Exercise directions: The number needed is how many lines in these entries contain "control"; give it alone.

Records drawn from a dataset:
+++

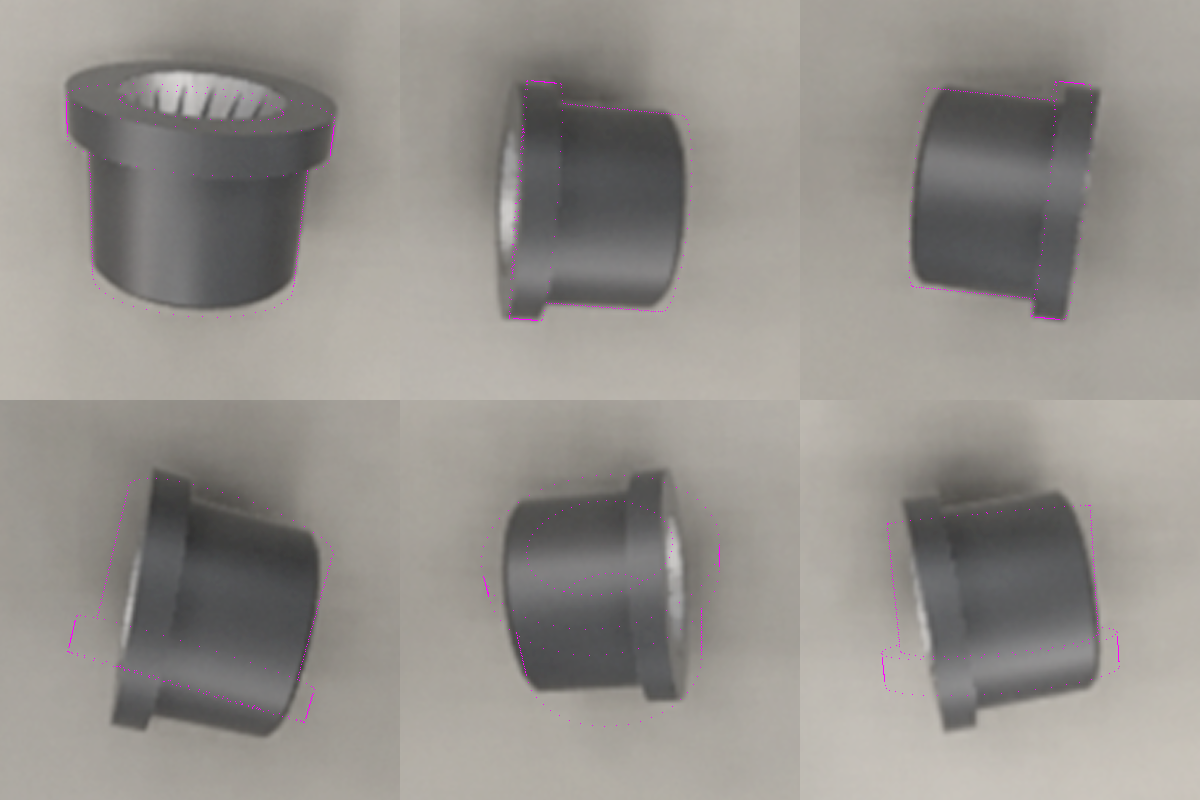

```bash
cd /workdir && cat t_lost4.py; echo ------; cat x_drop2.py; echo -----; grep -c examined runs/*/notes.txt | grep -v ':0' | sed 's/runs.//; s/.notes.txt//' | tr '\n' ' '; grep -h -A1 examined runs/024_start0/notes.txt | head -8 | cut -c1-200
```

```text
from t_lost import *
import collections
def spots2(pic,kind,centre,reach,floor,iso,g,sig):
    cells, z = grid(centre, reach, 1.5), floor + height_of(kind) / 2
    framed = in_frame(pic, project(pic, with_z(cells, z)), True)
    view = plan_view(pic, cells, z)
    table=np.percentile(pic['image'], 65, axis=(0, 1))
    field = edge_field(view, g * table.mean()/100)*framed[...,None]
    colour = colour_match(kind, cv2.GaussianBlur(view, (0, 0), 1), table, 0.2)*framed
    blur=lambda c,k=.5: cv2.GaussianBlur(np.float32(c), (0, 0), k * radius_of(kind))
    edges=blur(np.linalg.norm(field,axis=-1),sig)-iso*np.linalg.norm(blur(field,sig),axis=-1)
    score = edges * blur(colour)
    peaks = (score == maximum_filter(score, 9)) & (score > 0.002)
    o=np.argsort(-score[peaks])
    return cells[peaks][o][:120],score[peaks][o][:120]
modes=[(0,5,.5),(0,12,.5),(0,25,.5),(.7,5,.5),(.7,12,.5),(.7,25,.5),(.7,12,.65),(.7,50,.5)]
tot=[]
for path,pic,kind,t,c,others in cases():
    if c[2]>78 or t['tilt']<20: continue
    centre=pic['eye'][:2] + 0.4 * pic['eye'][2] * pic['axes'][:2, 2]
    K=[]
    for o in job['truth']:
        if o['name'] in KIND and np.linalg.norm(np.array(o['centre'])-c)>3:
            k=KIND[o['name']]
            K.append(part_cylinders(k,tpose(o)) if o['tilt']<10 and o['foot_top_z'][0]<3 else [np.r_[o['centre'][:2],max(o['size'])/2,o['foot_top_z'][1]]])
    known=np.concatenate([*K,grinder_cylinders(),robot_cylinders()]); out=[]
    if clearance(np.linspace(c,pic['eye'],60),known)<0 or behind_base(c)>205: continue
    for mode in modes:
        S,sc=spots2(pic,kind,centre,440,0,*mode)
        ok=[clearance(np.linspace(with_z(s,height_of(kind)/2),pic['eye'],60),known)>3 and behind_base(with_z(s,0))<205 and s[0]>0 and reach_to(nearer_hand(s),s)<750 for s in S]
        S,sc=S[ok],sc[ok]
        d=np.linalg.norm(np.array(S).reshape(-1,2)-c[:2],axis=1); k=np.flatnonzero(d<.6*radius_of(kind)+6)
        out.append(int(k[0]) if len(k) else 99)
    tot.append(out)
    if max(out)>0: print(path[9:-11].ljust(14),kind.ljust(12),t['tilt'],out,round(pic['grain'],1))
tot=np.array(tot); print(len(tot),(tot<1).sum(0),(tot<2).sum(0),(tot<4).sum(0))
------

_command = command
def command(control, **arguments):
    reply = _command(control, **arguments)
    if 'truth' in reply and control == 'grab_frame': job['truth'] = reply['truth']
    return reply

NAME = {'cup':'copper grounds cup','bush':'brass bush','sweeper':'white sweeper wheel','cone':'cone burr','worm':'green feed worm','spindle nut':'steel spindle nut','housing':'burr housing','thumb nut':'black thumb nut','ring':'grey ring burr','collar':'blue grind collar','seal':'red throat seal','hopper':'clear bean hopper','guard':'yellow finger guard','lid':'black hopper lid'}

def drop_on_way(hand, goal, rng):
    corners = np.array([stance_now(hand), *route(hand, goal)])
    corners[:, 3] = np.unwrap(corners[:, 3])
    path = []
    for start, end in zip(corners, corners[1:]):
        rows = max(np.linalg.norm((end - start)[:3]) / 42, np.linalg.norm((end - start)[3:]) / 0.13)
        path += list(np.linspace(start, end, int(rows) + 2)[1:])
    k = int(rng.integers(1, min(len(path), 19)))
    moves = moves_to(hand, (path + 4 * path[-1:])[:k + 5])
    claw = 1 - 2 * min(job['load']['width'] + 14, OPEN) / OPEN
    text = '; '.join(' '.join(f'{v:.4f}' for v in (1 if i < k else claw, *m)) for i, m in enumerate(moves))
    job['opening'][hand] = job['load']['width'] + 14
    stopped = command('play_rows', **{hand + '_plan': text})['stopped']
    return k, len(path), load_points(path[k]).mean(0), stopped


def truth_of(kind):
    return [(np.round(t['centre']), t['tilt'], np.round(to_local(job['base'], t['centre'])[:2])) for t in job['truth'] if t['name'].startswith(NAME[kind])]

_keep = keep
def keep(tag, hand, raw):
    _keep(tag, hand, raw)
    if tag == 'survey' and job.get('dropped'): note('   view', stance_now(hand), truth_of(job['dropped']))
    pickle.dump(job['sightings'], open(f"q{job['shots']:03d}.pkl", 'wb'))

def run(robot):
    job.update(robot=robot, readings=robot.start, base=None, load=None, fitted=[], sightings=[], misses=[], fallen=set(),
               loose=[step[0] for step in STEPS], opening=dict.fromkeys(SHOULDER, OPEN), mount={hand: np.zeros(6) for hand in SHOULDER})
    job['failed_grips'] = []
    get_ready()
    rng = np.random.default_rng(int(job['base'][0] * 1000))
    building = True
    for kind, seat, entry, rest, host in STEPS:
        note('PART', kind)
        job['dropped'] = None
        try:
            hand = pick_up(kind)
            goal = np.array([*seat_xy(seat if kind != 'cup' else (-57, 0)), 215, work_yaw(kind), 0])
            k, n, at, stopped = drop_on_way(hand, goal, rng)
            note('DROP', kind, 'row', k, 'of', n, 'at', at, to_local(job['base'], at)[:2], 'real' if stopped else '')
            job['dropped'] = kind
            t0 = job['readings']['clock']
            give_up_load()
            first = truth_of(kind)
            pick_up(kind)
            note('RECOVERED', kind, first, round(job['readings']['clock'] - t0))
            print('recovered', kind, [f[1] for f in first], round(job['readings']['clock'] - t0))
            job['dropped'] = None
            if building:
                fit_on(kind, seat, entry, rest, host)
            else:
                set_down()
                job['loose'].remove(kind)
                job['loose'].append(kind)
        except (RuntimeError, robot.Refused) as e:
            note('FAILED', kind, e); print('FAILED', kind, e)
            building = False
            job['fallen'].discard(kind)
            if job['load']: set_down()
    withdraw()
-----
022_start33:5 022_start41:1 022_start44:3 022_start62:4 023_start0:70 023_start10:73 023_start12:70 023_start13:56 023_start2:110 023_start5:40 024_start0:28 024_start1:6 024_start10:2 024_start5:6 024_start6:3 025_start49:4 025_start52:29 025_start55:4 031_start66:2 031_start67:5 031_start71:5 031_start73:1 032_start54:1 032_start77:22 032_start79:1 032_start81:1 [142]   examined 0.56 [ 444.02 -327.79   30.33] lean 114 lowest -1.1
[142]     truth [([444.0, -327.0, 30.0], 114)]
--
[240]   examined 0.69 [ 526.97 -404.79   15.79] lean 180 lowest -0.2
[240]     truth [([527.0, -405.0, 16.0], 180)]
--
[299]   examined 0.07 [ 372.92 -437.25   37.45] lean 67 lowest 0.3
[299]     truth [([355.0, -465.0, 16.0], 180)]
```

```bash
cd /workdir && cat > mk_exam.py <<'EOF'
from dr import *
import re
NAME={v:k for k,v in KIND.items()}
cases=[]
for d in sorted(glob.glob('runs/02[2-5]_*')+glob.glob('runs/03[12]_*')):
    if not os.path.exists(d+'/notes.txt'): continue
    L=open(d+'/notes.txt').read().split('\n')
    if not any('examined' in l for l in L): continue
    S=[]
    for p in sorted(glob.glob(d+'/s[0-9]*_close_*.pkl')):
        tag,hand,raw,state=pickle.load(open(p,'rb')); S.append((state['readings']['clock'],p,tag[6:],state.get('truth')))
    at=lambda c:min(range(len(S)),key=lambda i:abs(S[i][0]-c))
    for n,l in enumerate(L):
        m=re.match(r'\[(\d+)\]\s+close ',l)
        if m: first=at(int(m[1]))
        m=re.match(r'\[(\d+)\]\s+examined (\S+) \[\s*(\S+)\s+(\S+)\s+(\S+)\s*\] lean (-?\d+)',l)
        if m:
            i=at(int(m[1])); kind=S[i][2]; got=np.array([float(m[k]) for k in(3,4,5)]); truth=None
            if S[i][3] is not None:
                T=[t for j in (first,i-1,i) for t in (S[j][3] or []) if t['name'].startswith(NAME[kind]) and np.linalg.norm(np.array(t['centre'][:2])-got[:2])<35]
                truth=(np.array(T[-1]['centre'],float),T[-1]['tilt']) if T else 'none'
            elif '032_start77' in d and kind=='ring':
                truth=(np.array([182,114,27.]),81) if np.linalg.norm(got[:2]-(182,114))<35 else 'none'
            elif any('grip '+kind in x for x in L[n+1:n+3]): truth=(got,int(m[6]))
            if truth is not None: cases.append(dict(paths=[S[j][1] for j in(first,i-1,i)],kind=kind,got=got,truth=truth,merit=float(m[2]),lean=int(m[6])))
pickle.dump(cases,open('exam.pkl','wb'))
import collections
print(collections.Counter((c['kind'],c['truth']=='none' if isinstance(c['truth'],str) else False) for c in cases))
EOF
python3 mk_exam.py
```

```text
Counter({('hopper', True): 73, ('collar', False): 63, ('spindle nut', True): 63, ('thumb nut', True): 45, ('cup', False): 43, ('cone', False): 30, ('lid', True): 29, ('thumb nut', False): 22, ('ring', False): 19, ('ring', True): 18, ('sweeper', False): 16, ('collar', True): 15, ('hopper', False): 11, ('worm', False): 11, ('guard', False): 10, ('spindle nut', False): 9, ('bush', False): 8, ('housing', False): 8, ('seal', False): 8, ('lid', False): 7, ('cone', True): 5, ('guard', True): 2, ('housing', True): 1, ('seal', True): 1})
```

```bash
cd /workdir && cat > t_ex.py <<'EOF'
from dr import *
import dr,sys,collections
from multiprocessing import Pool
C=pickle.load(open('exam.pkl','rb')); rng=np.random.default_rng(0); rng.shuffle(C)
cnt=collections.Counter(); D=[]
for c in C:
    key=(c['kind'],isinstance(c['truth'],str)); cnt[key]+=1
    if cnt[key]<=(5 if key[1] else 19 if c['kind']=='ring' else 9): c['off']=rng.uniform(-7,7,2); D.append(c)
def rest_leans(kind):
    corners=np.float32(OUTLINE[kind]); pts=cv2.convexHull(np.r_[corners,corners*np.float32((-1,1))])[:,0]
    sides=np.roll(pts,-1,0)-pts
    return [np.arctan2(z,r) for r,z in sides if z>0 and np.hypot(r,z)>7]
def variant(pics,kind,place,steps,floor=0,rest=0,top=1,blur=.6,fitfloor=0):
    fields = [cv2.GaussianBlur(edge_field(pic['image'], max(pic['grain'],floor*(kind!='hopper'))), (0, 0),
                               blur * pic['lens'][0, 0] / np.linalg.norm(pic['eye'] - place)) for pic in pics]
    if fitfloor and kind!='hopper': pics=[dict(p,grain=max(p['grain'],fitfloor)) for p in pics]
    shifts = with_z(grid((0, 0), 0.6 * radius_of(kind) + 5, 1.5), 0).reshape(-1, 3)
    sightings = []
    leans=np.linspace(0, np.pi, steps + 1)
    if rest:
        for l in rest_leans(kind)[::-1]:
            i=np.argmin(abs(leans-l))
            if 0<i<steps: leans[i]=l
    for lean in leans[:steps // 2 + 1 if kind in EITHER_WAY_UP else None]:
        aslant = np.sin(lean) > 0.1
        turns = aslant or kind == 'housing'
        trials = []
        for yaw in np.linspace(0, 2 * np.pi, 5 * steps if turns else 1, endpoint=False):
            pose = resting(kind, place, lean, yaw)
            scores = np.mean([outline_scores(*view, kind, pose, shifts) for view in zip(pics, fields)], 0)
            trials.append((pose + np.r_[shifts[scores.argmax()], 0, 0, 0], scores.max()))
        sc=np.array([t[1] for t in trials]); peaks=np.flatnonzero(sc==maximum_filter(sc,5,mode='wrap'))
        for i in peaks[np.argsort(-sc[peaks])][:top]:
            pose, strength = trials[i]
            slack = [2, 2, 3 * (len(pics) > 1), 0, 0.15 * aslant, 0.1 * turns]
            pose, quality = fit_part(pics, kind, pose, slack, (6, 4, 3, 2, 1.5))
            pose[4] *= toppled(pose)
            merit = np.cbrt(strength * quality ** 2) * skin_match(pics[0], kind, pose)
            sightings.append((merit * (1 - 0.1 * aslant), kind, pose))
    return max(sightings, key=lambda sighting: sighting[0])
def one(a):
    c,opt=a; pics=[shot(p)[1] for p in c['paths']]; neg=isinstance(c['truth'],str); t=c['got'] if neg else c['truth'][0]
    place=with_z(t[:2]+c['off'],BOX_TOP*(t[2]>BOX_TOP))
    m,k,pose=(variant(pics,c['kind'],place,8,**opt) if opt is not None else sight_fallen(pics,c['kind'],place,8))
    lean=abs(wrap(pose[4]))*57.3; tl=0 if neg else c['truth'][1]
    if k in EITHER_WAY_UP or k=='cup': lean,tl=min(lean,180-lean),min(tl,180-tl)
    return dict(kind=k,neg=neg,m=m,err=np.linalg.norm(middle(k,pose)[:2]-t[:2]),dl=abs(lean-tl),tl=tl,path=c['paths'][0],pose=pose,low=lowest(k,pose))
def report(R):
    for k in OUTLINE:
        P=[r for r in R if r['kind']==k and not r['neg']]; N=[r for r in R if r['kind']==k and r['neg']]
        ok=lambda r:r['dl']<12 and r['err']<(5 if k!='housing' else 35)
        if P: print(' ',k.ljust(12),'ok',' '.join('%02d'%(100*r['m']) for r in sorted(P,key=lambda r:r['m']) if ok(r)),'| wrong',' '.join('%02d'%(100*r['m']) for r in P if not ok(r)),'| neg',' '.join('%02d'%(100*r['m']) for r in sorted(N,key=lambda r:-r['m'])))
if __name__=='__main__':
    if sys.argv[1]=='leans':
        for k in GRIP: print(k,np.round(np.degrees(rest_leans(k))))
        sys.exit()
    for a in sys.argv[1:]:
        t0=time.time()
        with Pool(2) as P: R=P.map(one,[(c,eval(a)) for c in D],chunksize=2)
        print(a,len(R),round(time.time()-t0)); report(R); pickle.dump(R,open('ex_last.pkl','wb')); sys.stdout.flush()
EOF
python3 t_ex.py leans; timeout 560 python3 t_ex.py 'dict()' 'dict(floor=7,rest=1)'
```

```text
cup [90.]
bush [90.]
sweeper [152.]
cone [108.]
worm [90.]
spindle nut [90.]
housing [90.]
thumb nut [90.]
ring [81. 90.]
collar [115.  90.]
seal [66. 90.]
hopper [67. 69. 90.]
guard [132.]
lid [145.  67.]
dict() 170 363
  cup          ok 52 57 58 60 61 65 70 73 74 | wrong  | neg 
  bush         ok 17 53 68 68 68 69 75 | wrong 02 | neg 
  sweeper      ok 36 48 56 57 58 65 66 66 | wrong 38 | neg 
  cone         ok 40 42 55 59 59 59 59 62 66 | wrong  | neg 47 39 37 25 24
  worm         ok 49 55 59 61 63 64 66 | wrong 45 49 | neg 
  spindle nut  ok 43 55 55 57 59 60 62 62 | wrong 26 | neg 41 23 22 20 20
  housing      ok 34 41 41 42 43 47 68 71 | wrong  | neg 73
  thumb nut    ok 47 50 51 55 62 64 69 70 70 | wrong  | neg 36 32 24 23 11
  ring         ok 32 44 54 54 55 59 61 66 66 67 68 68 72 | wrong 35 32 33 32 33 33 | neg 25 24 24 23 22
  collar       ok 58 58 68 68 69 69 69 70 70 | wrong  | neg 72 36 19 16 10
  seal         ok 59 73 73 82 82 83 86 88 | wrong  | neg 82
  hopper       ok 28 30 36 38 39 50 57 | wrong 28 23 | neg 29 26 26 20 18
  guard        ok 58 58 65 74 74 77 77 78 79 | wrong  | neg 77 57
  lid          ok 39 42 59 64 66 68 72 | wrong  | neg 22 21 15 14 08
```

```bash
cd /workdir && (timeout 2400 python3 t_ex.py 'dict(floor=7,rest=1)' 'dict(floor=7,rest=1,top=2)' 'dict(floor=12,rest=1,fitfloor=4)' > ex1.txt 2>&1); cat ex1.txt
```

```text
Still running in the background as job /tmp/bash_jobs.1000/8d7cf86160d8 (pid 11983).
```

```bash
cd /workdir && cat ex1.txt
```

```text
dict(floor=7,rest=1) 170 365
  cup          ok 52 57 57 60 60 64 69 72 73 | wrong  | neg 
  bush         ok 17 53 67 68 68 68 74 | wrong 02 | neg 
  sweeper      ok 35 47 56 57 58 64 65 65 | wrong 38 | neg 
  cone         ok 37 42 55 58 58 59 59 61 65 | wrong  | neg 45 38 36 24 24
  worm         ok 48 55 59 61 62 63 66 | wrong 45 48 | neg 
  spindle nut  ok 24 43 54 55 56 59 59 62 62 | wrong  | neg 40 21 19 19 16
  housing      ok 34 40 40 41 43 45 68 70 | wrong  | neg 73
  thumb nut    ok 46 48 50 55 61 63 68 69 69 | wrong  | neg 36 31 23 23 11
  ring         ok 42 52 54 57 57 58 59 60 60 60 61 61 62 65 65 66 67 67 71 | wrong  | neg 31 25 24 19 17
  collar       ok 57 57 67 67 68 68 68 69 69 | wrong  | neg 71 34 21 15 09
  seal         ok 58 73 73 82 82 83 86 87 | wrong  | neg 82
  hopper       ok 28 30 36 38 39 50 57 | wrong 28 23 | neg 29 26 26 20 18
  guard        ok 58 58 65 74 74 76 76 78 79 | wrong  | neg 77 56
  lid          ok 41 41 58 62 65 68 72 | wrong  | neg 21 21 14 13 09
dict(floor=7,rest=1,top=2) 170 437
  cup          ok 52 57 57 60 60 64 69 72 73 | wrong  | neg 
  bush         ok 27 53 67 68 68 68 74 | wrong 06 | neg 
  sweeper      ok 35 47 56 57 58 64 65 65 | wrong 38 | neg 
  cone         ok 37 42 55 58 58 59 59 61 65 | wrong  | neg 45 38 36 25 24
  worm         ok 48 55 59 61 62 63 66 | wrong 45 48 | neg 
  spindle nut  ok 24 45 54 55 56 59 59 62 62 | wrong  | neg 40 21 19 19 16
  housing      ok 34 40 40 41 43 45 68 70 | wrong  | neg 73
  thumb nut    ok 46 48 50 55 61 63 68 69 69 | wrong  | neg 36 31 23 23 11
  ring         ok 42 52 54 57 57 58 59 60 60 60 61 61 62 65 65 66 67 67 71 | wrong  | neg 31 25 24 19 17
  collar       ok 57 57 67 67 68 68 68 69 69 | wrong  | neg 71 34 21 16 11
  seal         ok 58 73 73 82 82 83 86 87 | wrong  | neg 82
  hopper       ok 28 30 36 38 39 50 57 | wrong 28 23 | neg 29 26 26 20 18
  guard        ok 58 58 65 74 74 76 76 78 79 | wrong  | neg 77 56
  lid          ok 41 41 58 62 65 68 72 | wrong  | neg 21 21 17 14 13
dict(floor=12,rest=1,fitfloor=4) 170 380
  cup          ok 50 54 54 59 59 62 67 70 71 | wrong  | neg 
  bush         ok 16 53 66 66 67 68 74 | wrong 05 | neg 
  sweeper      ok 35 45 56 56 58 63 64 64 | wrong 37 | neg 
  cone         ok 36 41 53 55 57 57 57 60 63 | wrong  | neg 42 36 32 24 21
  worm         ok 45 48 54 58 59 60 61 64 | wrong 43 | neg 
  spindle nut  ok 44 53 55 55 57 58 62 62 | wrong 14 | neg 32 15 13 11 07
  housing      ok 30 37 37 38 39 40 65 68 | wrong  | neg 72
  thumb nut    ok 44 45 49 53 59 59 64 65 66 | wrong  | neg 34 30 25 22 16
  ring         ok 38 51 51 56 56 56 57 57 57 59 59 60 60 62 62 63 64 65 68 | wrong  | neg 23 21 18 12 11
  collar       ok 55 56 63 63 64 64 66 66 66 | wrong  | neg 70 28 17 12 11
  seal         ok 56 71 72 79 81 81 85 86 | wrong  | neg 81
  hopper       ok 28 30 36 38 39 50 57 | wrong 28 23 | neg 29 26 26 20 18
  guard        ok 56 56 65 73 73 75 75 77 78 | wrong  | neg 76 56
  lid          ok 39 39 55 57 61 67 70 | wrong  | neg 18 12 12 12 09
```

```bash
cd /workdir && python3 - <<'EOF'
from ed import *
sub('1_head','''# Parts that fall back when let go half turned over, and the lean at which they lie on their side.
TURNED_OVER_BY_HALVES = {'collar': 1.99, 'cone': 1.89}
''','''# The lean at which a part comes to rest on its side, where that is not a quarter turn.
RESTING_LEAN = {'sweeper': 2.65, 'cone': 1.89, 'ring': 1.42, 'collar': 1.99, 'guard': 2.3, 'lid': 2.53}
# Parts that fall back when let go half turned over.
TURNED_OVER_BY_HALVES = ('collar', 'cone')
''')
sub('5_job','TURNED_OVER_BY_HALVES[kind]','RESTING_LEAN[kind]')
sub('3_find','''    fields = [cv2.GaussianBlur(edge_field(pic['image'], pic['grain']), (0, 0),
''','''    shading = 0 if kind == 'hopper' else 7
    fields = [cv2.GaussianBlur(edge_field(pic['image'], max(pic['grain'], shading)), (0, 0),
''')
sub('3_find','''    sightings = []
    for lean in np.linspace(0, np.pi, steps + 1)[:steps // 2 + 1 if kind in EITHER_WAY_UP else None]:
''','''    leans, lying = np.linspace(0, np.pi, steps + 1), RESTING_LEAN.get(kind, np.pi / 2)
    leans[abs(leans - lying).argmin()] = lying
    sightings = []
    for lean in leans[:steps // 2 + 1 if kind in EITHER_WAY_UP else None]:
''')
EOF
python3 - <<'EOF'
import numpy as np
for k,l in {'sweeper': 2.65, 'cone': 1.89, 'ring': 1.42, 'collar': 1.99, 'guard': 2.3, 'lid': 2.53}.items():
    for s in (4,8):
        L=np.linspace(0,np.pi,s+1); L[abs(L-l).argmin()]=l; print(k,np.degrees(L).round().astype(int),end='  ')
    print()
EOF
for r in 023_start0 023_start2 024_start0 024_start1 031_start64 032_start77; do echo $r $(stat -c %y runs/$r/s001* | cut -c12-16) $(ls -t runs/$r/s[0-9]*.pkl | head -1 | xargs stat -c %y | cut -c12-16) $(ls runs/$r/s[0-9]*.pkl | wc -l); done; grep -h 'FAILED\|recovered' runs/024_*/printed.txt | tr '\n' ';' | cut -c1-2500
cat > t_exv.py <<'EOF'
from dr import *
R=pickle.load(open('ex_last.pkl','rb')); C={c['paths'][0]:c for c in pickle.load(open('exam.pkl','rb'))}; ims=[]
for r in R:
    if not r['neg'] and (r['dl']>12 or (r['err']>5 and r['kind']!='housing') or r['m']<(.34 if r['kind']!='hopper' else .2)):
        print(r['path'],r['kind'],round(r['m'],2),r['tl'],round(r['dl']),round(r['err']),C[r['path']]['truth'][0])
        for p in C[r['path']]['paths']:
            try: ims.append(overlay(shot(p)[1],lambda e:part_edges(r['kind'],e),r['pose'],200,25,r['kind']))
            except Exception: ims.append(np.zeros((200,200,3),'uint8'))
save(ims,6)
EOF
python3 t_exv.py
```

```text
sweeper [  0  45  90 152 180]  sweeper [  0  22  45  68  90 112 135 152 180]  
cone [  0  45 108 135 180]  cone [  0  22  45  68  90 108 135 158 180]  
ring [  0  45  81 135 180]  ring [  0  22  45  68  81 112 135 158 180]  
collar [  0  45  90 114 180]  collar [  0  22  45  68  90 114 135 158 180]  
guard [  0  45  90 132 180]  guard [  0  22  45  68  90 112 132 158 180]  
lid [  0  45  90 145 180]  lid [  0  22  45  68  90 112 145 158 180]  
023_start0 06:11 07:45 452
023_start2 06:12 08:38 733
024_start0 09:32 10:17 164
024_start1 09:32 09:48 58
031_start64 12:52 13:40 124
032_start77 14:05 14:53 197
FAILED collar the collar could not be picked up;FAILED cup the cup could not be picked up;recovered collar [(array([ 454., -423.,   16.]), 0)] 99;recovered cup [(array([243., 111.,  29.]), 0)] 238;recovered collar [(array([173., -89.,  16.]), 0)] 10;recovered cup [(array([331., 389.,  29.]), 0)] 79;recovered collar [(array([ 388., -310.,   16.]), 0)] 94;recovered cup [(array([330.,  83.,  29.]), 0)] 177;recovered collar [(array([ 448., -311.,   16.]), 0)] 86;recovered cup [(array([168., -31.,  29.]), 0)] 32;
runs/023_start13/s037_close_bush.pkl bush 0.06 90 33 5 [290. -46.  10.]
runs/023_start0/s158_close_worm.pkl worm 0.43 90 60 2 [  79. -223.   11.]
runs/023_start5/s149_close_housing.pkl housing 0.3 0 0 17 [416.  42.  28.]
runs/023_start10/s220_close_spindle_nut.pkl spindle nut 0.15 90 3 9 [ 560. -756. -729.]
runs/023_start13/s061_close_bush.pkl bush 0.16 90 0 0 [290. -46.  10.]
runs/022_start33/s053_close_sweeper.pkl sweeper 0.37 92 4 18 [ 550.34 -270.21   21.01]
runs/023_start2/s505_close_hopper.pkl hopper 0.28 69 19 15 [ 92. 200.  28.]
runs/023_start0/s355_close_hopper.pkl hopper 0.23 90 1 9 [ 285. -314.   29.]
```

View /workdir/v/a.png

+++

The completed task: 3